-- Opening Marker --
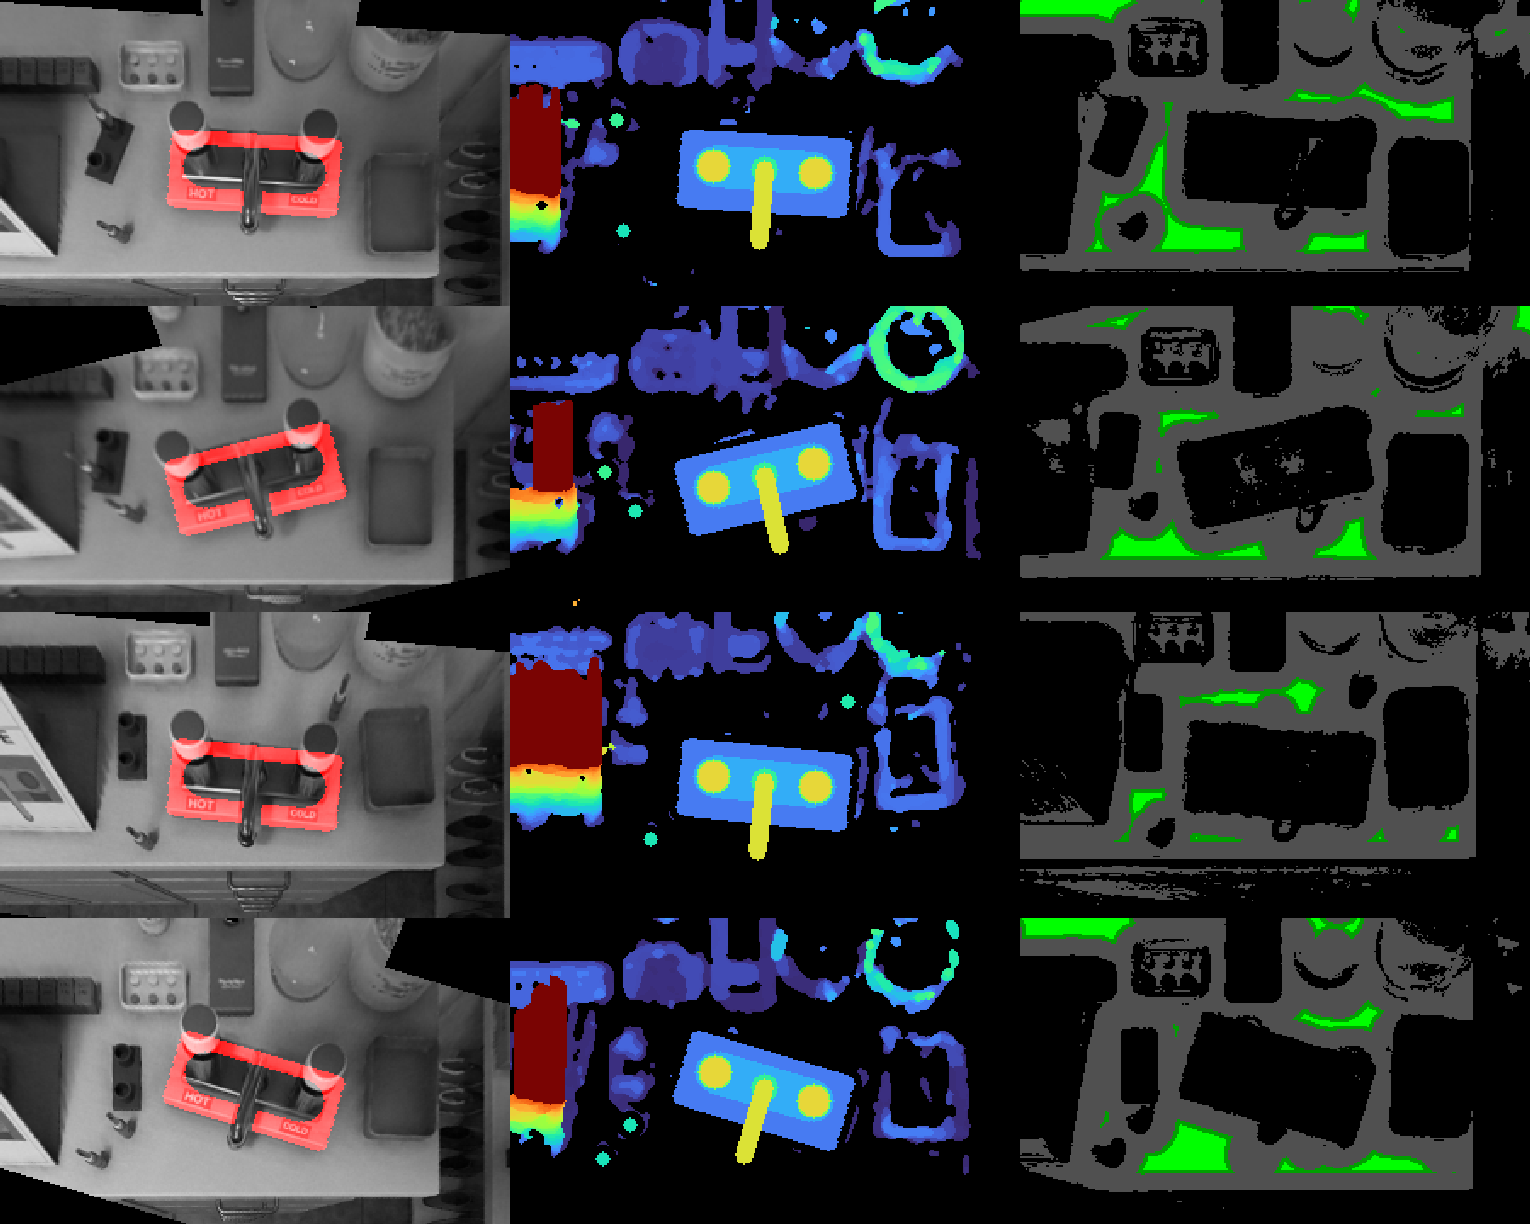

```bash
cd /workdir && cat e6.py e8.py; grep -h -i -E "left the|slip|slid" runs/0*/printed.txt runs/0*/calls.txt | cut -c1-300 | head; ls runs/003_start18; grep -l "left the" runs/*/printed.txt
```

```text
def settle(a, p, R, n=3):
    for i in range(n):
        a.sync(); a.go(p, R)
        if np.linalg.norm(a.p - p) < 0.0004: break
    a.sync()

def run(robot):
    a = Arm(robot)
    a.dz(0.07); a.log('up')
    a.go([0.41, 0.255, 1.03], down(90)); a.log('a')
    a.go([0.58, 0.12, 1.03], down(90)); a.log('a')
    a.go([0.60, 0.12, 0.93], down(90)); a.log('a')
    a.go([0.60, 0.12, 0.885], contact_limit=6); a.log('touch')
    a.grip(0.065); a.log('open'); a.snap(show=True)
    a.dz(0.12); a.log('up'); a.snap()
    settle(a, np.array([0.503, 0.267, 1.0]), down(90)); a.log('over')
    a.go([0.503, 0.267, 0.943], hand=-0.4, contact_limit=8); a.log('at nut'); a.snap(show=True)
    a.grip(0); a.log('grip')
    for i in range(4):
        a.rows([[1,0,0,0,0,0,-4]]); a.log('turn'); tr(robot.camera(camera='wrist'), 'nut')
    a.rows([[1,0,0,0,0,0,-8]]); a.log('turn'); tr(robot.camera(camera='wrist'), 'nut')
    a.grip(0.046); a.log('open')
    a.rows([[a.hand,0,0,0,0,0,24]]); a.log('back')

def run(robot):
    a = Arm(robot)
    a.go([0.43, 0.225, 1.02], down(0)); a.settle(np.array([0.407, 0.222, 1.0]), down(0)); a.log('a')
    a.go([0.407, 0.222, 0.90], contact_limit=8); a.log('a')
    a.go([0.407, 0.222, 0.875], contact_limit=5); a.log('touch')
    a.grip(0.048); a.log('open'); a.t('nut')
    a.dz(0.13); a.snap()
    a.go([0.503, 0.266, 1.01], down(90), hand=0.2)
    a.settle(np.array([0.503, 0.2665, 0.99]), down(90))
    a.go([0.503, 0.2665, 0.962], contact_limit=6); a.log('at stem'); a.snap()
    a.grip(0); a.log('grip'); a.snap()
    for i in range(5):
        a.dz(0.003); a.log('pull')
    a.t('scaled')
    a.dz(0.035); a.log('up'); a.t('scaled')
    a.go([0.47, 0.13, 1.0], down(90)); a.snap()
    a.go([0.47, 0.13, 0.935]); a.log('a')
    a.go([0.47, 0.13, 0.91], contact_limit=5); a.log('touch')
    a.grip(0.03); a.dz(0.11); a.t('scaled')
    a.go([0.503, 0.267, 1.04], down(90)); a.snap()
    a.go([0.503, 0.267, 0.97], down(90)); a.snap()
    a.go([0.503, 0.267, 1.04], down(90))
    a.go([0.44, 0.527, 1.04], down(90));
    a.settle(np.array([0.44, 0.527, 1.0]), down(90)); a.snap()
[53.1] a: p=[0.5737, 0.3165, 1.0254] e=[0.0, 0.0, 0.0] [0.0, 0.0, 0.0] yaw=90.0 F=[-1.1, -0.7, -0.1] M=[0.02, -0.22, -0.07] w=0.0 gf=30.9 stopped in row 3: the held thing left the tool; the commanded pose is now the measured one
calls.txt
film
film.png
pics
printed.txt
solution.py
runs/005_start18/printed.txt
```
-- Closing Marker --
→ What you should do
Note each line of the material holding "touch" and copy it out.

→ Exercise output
    a.go([0.60, 0.12, 0.885], contact_limit=6); a.log('touch')
    a.go([0.407, 0.222, 0.875], contact_limit=5); a.log('touch')
    a.go([0.47, 0.13, 0.91], contact_limit=5); a.log('touch')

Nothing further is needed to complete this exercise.